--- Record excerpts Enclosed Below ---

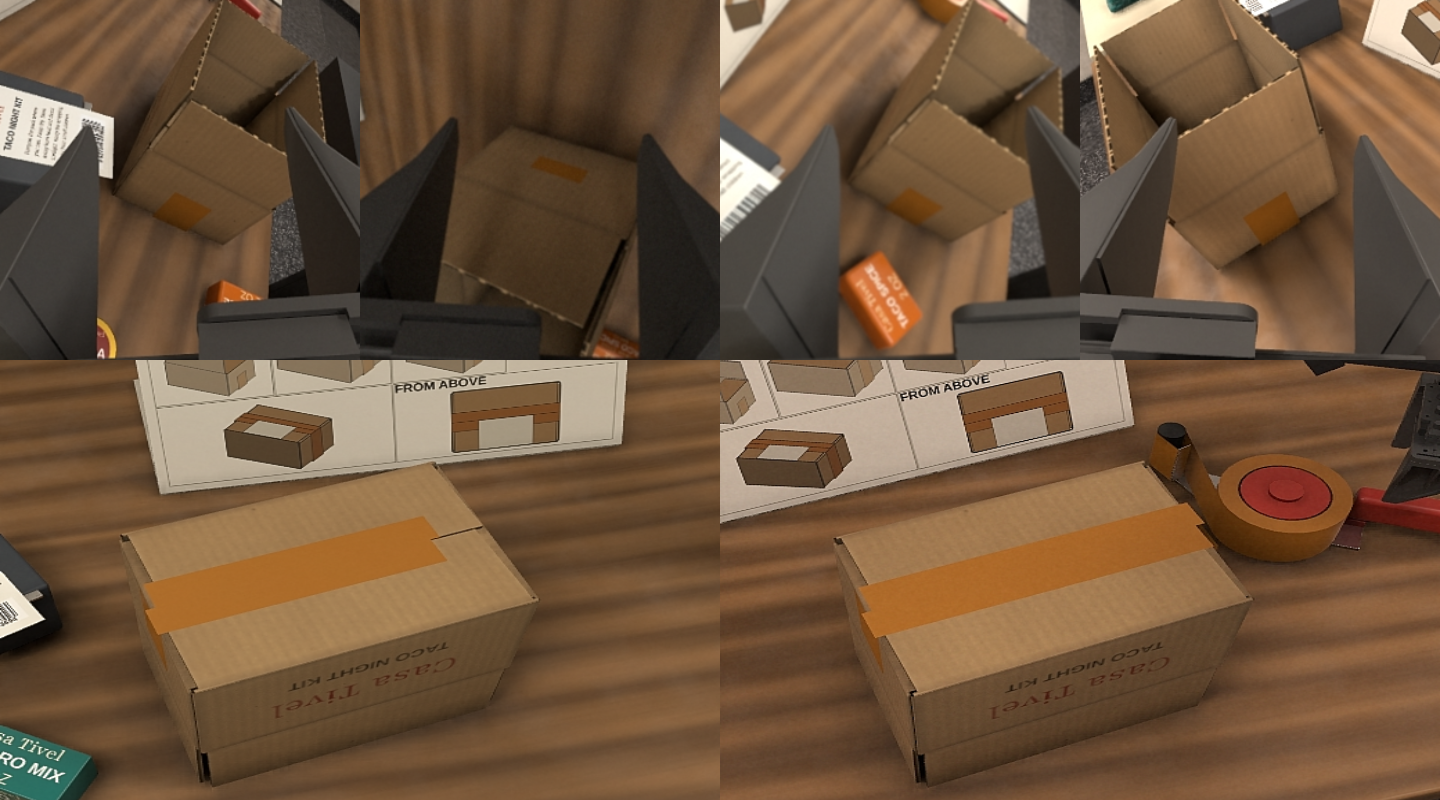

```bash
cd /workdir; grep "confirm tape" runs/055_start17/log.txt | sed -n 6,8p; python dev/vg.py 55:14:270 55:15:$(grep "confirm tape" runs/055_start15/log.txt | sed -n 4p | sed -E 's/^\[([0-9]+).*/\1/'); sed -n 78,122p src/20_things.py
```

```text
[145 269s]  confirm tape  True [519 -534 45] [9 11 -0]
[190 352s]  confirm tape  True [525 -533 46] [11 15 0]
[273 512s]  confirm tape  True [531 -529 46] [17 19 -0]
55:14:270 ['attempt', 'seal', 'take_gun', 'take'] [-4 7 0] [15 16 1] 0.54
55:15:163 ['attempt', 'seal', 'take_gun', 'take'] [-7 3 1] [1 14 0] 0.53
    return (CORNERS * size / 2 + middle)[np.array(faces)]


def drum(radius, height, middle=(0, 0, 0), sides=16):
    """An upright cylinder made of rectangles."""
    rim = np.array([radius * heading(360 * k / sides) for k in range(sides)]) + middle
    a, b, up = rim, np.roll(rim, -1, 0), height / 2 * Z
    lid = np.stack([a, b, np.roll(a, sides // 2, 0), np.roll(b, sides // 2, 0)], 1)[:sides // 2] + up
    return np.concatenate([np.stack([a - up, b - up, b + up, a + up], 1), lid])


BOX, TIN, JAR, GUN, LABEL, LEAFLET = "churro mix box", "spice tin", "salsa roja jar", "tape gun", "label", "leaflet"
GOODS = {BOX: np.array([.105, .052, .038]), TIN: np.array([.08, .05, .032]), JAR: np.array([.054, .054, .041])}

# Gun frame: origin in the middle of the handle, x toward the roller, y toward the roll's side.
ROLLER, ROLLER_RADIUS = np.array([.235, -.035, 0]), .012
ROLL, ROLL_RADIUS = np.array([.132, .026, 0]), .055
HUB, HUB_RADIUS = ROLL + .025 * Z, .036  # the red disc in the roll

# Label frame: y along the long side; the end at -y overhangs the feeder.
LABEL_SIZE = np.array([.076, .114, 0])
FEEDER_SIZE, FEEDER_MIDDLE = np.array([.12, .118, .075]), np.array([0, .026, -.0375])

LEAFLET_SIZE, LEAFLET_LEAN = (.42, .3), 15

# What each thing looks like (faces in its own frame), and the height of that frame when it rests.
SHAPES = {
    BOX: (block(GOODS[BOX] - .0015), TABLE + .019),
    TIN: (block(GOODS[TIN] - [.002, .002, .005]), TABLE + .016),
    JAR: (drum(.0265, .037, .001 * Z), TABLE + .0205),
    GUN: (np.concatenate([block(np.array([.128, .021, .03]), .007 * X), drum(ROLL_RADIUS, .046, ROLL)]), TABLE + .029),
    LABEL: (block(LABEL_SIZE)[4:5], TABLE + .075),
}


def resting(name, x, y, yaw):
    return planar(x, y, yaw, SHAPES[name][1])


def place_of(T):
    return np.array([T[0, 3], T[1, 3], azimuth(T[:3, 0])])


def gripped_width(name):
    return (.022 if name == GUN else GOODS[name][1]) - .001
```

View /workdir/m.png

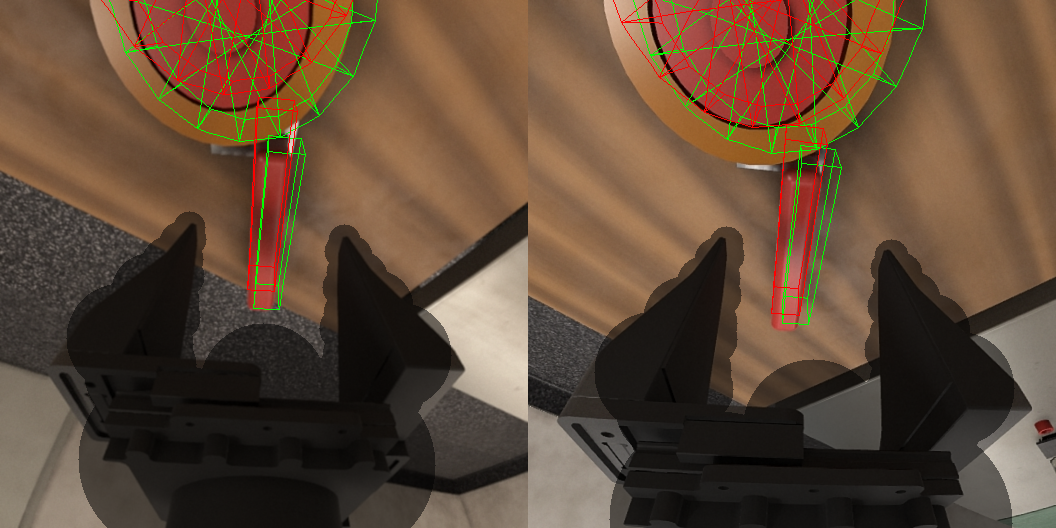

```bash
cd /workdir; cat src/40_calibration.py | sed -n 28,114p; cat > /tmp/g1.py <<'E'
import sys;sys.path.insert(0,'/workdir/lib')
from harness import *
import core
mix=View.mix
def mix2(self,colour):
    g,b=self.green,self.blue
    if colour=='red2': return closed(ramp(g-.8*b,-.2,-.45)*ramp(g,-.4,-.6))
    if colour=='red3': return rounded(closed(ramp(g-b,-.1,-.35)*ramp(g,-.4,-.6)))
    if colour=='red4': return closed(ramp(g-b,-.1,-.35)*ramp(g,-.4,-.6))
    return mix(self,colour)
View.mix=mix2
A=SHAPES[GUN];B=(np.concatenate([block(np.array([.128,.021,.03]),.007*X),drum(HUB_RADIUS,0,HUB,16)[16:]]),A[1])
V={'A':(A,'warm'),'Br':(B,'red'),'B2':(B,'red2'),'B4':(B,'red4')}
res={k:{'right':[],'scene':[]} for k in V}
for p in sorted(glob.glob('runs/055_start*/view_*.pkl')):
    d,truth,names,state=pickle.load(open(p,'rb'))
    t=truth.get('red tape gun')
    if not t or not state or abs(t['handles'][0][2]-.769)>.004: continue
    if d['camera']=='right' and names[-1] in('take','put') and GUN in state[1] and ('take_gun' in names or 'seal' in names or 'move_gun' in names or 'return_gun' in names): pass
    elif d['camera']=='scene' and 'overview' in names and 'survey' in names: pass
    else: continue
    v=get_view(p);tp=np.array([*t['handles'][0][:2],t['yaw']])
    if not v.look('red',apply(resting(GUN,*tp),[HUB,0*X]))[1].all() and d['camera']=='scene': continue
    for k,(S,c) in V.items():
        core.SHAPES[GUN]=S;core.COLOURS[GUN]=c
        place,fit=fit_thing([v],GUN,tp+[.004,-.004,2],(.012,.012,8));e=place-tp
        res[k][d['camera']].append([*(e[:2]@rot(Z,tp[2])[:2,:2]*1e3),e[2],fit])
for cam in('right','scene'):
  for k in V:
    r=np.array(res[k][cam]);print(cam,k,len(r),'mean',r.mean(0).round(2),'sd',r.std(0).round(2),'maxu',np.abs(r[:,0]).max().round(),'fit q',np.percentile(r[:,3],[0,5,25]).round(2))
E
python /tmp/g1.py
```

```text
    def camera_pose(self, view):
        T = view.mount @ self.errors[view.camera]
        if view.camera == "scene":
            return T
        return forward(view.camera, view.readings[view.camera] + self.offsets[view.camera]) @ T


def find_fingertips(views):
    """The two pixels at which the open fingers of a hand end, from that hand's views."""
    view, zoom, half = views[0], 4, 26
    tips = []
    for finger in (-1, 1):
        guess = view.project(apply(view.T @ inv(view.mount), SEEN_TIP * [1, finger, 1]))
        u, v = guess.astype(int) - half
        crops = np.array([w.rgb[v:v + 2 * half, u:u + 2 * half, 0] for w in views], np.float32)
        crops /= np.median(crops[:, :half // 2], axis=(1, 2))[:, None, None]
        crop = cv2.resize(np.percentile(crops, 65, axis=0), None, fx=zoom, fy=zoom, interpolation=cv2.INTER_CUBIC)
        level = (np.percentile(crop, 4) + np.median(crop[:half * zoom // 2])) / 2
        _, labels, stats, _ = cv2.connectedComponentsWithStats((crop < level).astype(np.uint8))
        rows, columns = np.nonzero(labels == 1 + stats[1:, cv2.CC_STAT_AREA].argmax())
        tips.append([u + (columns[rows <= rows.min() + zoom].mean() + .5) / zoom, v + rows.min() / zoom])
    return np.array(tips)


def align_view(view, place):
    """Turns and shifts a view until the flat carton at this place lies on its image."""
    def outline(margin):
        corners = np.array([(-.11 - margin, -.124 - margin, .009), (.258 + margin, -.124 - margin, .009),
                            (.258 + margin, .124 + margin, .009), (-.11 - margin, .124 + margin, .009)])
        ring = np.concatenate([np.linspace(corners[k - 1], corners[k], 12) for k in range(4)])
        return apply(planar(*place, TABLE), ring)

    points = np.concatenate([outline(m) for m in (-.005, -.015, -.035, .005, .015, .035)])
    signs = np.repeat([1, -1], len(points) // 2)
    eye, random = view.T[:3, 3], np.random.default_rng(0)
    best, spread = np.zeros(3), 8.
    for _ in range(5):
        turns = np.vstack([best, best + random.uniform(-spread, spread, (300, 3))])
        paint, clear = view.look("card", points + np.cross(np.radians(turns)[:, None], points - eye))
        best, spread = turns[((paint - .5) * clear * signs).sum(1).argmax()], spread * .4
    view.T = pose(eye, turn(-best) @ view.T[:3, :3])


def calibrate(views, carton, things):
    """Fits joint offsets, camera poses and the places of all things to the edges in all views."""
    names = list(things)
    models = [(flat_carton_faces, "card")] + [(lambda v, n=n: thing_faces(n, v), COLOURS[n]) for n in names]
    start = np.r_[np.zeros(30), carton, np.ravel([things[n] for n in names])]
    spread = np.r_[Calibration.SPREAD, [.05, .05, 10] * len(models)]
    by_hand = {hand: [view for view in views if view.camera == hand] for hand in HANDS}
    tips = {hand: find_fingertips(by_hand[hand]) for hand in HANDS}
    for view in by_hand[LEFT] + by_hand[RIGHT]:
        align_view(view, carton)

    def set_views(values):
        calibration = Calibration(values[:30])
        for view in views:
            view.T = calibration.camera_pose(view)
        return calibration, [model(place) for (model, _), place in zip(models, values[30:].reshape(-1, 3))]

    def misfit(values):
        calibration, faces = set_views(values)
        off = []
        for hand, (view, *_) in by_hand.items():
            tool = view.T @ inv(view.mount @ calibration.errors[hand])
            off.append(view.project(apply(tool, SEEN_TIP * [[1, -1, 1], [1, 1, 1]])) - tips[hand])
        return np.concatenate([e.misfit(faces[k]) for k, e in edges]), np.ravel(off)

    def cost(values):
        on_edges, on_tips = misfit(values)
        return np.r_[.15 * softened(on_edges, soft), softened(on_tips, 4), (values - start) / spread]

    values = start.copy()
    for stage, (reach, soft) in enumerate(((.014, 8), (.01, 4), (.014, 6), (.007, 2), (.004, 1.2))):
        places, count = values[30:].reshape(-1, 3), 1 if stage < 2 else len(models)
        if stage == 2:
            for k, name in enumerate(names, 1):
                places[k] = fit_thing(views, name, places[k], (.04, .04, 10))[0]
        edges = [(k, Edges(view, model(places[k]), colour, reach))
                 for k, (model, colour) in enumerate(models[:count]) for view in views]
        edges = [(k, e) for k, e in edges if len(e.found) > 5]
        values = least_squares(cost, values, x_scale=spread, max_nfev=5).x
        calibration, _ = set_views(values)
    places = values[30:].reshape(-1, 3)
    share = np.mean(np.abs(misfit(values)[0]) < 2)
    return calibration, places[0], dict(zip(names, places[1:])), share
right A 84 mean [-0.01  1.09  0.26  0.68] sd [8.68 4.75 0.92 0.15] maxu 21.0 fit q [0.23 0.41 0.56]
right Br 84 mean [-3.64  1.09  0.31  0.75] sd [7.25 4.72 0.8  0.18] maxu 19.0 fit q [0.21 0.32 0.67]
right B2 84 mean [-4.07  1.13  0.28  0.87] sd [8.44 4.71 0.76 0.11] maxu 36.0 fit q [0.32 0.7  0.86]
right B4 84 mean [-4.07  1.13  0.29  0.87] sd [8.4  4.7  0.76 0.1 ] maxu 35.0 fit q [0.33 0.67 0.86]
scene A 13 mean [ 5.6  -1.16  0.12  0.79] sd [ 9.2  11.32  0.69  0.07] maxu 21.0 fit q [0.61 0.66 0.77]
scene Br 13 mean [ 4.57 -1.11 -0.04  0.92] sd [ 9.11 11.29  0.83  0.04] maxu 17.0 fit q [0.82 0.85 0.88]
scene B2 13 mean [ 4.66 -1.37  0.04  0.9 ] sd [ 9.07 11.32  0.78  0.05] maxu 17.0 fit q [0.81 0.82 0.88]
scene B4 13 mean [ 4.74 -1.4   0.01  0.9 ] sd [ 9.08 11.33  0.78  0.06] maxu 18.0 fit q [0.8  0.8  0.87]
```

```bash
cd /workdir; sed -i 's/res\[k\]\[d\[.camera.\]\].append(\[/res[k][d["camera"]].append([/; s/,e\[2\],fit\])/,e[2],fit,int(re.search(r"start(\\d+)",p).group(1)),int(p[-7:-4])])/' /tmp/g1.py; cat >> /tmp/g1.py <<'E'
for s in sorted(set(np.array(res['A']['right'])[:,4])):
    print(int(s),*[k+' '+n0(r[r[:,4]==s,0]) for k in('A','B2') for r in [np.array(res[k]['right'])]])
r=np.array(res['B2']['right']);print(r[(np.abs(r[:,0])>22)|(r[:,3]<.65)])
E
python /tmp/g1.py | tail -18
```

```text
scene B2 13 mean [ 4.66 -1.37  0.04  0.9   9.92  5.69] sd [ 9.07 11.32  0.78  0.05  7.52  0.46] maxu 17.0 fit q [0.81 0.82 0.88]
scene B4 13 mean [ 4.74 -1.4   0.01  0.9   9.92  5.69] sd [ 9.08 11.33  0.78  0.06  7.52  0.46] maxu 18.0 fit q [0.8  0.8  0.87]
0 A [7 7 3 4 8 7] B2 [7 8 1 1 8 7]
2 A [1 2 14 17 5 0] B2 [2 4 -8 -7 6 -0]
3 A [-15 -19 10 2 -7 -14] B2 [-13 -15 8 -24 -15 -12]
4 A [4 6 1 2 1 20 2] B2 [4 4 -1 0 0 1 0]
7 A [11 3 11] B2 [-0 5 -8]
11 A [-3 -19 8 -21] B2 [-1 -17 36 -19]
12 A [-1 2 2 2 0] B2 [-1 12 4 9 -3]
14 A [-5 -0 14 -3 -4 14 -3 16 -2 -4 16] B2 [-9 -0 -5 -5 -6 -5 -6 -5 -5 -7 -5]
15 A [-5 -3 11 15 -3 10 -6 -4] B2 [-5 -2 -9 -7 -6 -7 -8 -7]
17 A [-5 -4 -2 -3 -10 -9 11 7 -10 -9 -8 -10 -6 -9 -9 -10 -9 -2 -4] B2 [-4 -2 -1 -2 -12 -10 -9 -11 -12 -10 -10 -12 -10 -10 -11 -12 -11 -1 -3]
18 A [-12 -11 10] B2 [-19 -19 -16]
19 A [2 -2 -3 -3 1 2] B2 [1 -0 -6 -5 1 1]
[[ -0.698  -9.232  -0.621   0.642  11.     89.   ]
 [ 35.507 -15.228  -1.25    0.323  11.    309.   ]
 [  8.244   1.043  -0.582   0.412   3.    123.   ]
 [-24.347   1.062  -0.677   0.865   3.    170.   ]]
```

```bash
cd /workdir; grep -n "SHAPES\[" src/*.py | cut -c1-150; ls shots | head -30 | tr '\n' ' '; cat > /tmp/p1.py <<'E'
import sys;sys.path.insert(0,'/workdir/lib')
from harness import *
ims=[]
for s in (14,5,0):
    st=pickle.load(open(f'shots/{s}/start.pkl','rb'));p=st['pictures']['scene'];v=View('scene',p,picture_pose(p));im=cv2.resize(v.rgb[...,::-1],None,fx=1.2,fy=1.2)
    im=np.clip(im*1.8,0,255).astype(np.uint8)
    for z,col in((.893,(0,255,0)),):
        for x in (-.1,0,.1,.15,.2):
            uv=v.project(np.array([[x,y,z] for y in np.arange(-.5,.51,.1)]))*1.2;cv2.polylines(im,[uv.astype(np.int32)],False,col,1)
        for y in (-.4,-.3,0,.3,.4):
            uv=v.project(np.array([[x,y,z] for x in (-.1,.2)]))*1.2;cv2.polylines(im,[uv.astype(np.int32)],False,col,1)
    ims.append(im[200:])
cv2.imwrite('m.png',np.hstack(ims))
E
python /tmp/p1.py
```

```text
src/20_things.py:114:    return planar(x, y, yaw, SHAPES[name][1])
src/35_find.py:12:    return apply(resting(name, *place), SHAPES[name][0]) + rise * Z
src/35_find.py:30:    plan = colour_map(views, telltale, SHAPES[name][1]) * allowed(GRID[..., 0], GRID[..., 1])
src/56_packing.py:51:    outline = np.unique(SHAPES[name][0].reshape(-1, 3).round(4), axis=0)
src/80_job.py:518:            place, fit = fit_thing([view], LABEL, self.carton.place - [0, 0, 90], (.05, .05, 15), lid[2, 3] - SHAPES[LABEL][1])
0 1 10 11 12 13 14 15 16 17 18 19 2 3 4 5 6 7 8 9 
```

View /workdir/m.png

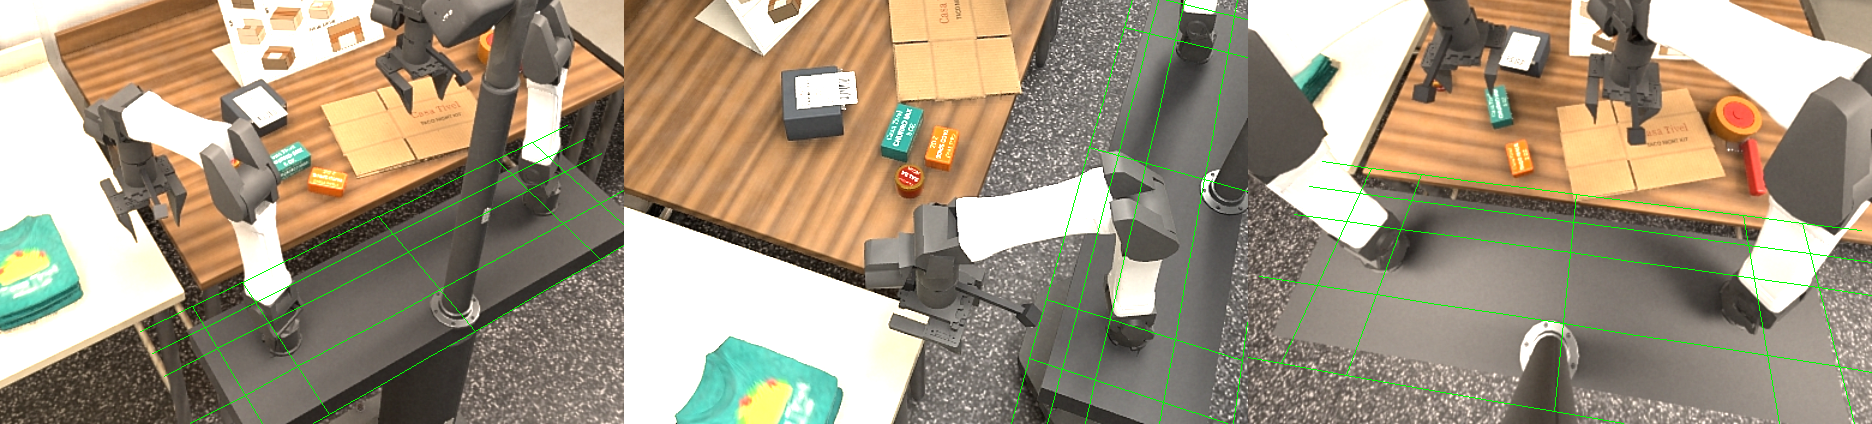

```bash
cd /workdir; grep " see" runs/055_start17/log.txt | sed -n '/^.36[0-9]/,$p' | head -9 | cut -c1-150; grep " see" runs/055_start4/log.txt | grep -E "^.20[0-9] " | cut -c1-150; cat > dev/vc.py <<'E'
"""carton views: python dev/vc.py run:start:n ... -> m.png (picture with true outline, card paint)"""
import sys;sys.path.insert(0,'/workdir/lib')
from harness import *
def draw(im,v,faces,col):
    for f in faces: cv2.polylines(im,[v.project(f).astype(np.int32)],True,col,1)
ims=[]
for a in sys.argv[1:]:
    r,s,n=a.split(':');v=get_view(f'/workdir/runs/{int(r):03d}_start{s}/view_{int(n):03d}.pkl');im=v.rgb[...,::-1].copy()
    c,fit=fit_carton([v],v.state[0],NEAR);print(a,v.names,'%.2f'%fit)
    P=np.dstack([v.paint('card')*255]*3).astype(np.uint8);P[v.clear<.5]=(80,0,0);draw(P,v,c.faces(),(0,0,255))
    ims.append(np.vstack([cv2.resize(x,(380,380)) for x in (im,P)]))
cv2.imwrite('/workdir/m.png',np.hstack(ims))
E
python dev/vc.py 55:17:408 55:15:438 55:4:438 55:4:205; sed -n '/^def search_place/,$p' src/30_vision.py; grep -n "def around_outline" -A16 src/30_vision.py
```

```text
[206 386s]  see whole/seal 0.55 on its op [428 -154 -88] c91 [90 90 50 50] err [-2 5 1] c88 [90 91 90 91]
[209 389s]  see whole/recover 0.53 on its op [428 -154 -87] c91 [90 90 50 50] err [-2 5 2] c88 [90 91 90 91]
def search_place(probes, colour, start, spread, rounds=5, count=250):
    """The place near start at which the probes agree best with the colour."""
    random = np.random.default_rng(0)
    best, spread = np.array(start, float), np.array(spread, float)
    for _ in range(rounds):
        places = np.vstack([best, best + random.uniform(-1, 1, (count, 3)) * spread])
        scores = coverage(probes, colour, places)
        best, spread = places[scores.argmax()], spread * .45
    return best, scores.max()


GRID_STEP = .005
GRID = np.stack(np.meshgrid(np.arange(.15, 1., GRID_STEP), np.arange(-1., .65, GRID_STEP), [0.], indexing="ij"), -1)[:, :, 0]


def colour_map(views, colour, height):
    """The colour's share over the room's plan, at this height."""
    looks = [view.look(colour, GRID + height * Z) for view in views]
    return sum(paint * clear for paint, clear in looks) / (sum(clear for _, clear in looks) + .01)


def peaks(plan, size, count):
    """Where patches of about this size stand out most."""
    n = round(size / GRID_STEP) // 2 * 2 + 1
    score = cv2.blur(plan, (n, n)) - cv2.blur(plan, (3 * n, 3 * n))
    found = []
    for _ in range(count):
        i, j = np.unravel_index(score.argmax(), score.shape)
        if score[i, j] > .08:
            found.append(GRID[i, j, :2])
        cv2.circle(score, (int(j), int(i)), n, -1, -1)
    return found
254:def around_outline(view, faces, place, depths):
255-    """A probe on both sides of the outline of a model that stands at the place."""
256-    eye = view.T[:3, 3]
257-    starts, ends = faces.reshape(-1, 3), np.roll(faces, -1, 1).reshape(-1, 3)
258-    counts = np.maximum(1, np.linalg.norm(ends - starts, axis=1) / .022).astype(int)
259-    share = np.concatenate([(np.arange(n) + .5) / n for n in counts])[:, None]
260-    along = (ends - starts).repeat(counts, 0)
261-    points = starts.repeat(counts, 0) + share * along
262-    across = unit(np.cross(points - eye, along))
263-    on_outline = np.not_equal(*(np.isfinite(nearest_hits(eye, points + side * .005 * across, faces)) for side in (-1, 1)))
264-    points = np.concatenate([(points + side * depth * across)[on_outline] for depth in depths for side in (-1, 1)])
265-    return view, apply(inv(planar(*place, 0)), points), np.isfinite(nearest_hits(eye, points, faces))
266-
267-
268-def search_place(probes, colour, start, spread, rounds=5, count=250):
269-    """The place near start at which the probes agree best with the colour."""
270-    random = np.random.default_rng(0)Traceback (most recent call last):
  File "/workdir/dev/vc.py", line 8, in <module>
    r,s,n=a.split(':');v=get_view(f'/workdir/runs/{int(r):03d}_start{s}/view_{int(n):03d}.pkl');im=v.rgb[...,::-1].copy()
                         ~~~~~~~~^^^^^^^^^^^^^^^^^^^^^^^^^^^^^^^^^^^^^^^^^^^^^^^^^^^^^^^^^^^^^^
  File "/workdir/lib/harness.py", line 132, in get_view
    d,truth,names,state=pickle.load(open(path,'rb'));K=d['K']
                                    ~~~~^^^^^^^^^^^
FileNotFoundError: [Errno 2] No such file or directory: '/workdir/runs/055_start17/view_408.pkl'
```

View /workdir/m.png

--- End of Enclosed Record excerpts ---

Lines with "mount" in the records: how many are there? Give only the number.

3